Brutti segnali per l’Abenomics. Nel secondo trimestre del 2015 il Pil del Giappone è calato dell’1,6% rispetto allo stesso periodo dell’anno scorso e dello 0,4% rispetto al periodo gennaio-marzo: la contrazione è inferiore alle attese (gli analisti avevano previsto in media un -1,9% su anno e un -0,5% su trimestre), ma è sufficiente a tenere sotto pressione la Bank of Japan e il governo di Shinzo Abe affinché varino nuove misure di stimolo monetario o fiscale. Per il prodotto interno lordo si tratta della prima variazione negativa dal terzo trimestre 2014.
Sull’economia giapponese hanno pesato la flessione dell’export (-4,4%), sintomo dell’impatto del rallentamento cinese – che rende difficile un rimbalzo sostenuto nel trimestre successivo – e il calo dei consumi privati (-0,8%), il primo dal secondo trimestre dell’anno scorso.
E’ probabile che, di fronte a questi numeri, la Bank of Japan rivedrà di nuovo al ribasso all’1,5% le stime sulla crescita per il 2015, già ridotte all’1,7% dall’iniziale 2%.

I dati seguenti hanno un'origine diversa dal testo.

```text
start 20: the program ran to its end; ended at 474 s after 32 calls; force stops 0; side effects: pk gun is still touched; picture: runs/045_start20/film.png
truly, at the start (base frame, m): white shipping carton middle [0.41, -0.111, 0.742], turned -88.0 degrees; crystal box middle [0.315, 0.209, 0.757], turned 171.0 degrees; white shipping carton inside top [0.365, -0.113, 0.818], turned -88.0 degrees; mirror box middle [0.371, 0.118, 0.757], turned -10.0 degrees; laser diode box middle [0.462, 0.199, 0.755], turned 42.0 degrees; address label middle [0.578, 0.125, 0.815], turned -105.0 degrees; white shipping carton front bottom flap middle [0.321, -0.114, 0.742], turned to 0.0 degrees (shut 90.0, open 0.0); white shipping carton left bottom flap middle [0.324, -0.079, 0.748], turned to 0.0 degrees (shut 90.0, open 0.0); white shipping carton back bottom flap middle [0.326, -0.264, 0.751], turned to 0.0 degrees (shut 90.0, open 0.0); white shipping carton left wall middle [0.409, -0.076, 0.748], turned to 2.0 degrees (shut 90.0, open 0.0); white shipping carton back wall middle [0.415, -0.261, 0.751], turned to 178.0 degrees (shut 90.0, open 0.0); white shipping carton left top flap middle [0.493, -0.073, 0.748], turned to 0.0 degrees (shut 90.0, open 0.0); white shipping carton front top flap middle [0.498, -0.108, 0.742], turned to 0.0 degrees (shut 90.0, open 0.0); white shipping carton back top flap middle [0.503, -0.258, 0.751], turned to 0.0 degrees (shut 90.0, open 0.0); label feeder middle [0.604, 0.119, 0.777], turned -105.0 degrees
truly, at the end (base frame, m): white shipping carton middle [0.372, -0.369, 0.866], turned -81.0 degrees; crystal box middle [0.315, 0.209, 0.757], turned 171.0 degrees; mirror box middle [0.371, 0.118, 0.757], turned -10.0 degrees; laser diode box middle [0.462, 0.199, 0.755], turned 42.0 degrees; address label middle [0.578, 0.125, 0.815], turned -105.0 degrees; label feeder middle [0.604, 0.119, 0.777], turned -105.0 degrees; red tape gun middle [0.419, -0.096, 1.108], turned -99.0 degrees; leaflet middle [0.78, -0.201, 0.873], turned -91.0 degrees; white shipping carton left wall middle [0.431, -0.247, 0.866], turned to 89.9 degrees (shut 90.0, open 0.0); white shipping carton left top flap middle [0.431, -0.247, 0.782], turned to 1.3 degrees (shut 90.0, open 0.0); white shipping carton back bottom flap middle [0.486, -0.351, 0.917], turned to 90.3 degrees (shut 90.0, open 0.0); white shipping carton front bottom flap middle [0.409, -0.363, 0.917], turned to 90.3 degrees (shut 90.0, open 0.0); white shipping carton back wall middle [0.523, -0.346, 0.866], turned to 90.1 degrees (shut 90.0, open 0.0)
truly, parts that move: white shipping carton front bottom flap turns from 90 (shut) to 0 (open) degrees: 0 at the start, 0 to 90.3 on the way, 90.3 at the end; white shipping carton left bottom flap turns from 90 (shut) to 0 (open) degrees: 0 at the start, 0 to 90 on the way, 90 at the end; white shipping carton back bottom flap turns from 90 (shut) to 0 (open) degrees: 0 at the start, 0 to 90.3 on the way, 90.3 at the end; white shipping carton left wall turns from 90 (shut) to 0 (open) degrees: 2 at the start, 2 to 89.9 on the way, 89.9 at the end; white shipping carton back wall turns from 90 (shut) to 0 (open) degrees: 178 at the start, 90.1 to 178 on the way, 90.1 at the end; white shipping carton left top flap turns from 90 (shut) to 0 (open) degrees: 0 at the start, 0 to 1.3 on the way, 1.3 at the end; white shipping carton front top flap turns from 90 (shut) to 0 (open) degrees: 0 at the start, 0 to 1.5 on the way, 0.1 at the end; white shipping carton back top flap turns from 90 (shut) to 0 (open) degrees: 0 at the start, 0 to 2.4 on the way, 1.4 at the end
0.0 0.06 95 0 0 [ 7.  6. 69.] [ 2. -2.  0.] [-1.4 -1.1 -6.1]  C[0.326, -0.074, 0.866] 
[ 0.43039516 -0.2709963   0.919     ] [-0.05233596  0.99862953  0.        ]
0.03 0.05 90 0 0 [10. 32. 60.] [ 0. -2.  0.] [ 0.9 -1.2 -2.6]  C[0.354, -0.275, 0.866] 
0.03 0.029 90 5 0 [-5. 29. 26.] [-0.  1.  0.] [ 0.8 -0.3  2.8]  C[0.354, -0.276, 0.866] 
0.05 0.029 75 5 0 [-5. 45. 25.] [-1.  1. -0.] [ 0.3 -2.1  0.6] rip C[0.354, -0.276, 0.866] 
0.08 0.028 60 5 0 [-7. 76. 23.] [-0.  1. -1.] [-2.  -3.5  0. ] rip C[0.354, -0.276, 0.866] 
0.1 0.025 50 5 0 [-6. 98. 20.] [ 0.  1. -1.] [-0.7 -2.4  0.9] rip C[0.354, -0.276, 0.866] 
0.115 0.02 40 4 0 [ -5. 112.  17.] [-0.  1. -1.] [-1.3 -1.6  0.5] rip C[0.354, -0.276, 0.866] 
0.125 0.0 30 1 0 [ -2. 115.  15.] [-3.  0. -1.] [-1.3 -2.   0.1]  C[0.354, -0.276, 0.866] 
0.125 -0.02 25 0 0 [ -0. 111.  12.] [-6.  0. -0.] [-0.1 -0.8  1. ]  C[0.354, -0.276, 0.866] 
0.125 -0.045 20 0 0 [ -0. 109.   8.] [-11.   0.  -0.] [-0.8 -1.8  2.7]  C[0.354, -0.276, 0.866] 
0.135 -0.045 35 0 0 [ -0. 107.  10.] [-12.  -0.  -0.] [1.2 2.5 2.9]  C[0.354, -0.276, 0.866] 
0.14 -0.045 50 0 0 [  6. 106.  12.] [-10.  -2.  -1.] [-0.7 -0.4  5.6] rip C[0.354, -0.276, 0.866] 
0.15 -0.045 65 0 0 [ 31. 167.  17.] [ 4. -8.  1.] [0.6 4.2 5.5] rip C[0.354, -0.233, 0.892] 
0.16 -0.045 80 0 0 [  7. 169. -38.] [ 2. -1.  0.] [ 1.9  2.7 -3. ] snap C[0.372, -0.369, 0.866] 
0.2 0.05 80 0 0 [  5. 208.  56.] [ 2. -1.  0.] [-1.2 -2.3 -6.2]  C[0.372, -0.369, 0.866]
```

A questo punto i mercati scommettono su nuovi interventi (la Borsa di Tokyo ha chiuso in rialzo dello 0,4%). Non è esclusa una nuova dose di Quantitative easing, che però potrebbe causare una nuova svalutazione, pesando ancora sul potere d’acquisto delle famiglie, già colpite dal rialzo dei prezzi alimentari. Per questa ragione è più verosimile che il governo decida di varare misure di politica fiscale a favore delle famiglie.
Il bilancio nell’Abenomics, in cifre, resta per ora deludente: dal dicembre 2012 il Pil è cresciuto del 2%, dopo stimoli pari al 3%. Il governo non è riuscito a spingere le aziende ad alzare né gli stipendi né gli investimenti all’interno del Paese.